HARPER / 6:14 PM / Fifth Avenue → Side Street, Midtown


Three blocks. That was the minimum safe distance before I could start thinking clearly again.

I didn't run. Running was for amateurs and people who wanted to be remembered. I matched pace with the crowd—slightly faster than the tourists, slightly slower than the commuters—and kept my eyes moving without letting them settle anywhere long enough to look like I was watching for something. The avenue swallowed me up the way it always did, indifferent and loud and smelling of exhaust and October and someone's street cart pretzels, and I let it.

Okay. Damage assessment.

What Julian Sterling knew for certain: I was at the Azure Archipelago four months ago. I was wearing his prototype. I'd disabled the GPS. What he could reasonably infer from the last twenty minutes: I knew enough about the art market to spot a forged provenance chain, I knew enough about his own technology to describe the unlock mechanism back to him verbatim, and I'd put his brother on the ground in under two seconds. What Lu's background check would find: nothing. Three years of careful work, and there was nothing to find.

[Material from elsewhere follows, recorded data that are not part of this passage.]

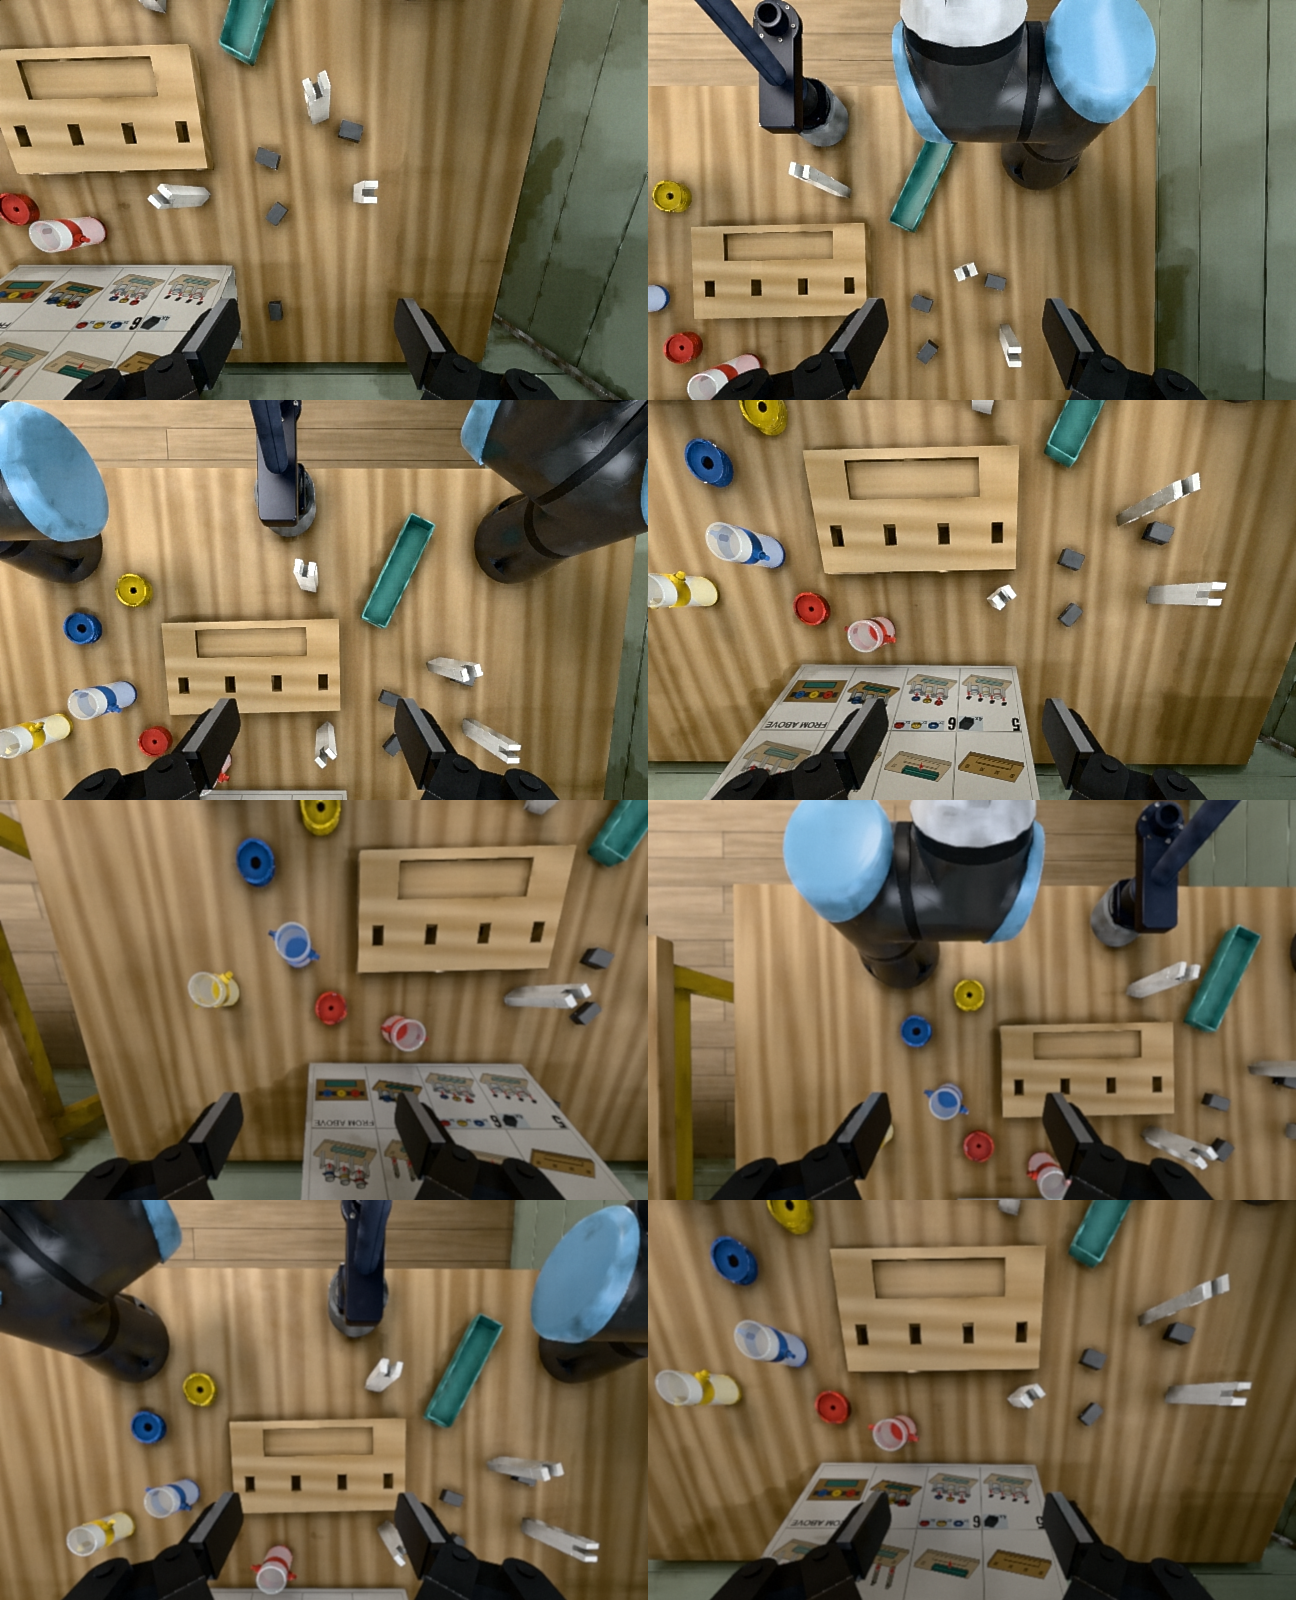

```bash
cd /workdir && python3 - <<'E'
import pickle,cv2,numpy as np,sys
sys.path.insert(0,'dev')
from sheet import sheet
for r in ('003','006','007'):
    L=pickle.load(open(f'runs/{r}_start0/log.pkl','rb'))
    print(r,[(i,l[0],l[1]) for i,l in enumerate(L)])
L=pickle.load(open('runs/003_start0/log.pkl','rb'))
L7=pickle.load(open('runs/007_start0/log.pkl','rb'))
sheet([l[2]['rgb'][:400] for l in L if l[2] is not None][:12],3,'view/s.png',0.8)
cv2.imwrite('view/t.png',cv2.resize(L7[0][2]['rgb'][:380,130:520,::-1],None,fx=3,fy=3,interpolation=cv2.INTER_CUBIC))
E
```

The logic held. I'd run it before, in worse situations than this, and it had always held.

I believed it for about half a block.

The pain arrived the way it always did—a pressure behind my left eye, pushing outward, and then the right side of my vision narrowing like someone slowly closing a door. I knew this sequence. I'd catalogued it enough times to recognize each stage the way you recognized the verses of a song you'd heard too many times: first the pressure, then the narrowing, then the black spots starting at the edges and spreading inward.

The spots came on schedule.

I got my hand on a mailbox—blue, scuffed, solid—and leaned against it with the studied casualness of someone checking their phone. The metal was cold. I focused on that. Cold, real, not moving.

Do not pass out on Fifth Avenue, I told myself. Specifically: do not pass out on Fifth Avenue six minutes after walking away from a man who has already clocked your heart rate data going back four months.

The bracelet was warm against my wrist. Active. I was acutely aware that if my pulse spiked past a certain threshold, it would ping Julian Sterling's device with my exact coordinates, and I had just spent twenty minutes performing complete composure, and I was not going to undermine that performance by collapsing against a mailbox on 55th Street.

I breathed. Counted. The spots stopped spreading.

Here was the thing about the chip that I hadn't told anyone except Felix, and Felix only because I'd passed out mid-call once and he'd needed an explanation: it was getting worse. Four months ago the headaches were background noise—a three on the scale when I was tired, gone fast enough to ignore.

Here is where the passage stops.